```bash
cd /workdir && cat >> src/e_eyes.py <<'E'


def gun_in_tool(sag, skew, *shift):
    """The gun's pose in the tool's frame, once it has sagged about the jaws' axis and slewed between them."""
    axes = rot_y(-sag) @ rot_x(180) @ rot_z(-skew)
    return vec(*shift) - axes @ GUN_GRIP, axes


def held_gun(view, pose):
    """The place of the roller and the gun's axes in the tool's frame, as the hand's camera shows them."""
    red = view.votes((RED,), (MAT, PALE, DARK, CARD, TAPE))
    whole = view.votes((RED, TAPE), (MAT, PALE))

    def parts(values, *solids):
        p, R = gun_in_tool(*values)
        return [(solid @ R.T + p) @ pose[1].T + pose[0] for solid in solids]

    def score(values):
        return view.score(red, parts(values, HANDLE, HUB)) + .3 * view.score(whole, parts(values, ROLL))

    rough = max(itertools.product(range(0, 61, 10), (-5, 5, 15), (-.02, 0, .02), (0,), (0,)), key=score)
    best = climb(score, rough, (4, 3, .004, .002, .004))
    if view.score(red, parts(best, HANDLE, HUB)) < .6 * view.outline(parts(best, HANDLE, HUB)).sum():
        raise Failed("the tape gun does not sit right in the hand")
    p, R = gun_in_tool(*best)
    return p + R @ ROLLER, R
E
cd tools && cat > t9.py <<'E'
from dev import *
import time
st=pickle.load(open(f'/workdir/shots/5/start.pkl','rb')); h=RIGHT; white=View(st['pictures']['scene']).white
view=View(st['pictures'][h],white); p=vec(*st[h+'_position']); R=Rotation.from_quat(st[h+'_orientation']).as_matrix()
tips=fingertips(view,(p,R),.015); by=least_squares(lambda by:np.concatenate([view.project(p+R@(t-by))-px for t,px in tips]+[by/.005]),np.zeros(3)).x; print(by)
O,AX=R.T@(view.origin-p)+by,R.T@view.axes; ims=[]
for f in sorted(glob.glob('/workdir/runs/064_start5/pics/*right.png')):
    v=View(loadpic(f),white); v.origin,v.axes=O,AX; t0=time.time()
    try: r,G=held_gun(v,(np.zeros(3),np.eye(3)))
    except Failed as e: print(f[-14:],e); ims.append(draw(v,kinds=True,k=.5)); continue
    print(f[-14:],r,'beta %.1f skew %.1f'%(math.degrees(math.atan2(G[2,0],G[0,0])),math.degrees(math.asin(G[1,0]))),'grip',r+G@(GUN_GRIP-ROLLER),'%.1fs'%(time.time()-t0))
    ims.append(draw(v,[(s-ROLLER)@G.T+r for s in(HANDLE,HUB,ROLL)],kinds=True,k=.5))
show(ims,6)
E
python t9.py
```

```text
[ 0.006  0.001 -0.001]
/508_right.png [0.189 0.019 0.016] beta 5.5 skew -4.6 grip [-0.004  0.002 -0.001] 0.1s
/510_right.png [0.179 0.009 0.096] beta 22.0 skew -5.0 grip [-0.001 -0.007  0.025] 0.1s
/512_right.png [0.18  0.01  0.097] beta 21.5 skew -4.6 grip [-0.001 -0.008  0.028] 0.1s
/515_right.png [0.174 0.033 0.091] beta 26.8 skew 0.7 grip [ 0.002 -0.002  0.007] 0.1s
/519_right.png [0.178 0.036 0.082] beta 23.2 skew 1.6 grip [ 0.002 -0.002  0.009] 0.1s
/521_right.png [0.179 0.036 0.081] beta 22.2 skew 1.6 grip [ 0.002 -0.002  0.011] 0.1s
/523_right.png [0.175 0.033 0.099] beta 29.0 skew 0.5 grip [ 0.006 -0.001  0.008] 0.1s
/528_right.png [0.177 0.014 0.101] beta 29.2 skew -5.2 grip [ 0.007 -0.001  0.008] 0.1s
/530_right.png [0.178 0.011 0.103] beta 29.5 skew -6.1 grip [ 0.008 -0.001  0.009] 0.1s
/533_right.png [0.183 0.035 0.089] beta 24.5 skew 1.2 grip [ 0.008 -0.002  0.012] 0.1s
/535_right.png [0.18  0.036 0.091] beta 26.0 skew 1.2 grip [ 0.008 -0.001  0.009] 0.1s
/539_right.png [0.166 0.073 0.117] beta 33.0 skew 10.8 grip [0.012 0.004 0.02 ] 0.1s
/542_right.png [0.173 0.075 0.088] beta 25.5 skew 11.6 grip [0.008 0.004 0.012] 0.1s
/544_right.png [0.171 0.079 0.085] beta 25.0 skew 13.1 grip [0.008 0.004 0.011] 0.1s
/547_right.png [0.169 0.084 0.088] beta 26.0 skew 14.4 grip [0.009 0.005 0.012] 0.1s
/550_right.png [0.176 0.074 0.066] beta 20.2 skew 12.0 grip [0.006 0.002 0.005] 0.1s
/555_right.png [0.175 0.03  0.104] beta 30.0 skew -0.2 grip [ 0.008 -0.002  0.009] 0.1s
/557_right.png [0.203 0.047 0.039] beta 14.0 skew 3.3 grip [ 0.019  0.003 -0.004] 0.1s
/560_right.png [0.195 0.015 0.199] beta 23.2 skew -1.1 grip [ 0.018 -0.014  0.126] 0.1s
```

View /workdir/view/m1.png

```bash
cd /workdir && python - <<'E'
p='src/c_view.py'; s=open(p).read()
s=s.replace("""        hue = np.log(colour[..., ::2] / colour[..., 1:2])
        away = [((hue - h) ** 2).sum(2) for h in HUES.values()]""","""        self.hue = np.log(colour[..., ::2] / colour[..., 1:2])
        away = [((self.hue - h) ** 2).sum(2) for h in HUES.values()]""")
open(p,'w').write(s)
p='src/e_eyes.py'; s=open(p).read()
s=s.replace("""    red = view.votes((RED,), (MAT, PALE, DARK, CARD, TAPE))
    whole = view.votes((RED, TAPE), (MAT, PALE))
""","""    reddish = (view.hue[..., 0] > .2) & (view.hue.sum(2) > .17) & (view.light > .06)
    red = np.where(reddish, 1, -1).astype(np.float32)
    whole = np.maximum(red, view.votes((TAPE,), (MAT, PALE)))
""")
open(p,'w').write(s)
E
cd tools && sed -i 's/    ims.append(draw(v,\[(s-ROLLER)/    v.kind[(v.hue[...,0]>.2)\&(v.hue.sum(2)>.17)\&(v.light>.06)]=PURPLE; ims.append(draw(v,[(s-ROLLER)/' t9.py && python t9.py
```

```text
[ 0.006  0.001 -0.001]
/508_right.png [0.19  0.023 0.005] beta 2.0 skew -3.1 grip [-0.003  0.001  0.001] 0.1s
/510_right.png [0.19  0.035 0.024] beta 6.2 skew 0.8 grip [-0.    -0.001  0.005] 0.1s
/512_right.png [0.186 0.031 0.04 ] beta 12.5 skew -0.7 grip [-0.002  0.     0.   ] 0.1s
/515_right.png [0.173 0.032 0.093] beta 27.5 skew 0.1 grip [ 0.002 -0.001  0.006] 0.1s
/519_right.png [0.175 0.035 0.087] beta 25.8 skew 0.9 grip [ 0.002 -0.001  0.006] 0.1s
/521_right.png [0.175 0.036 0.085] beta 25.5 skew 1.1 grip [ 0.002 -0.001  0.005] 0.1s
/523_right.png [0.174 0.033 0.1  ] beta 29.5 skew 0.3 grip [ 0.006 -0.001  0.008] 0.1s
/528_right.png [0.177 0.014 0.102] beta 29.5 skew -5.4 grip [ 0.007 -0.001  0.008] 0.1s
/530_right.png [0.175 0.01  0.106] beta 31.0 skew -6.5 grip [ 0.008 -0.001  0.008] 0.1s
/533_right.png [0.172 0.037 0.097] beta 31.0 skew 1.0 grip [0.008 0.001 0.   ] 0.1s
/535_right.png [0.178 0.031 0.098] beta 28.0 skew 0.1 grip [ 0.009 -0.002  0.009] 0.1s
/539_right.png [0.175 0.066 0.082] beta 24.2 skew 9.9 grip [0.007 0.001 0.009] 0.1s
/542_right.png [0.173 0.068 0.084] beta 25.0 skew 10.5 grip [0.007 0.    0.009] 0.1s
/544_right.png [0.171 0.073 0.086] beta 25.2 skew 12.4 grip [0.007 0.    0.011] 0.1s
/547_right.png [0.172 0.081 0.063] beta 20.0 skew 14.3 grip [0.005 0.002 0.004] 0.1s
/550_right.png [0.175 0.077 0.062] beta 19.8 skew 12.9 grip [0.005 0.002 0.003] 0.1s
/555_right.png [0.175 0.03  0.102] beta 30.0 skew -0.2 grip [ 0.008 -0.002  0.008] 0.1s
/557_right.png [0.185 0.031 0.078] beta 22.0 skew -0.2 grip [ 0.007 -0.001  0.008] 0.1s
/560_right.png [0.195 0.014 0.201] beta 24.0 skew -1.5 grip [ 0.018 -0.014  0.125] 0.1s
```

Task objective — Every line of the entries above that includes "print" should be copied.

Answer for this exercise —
tips=fingertips(view,(p,R),.015); by=least_squares(lambda by:np.concatenate([view.project(p+R@(t-by))-px for t,px in tips]+[by/.005]),np.zeros(3)).x; print(by)
    except Failed as e: print(f[-14:],e); ims.append(draw(v,kinds=True,k=.5)); continue
    print(f[-14:],r,'beta %.1f skew %.1f'%(math.degrees(math.atan2(G[2,0],G[0,0])),math.degrees(math.asin(G[1,0]))),'grip',r+G@(GUN_GRIP-ROLLER),'%.1fs'%(time.time()-t0))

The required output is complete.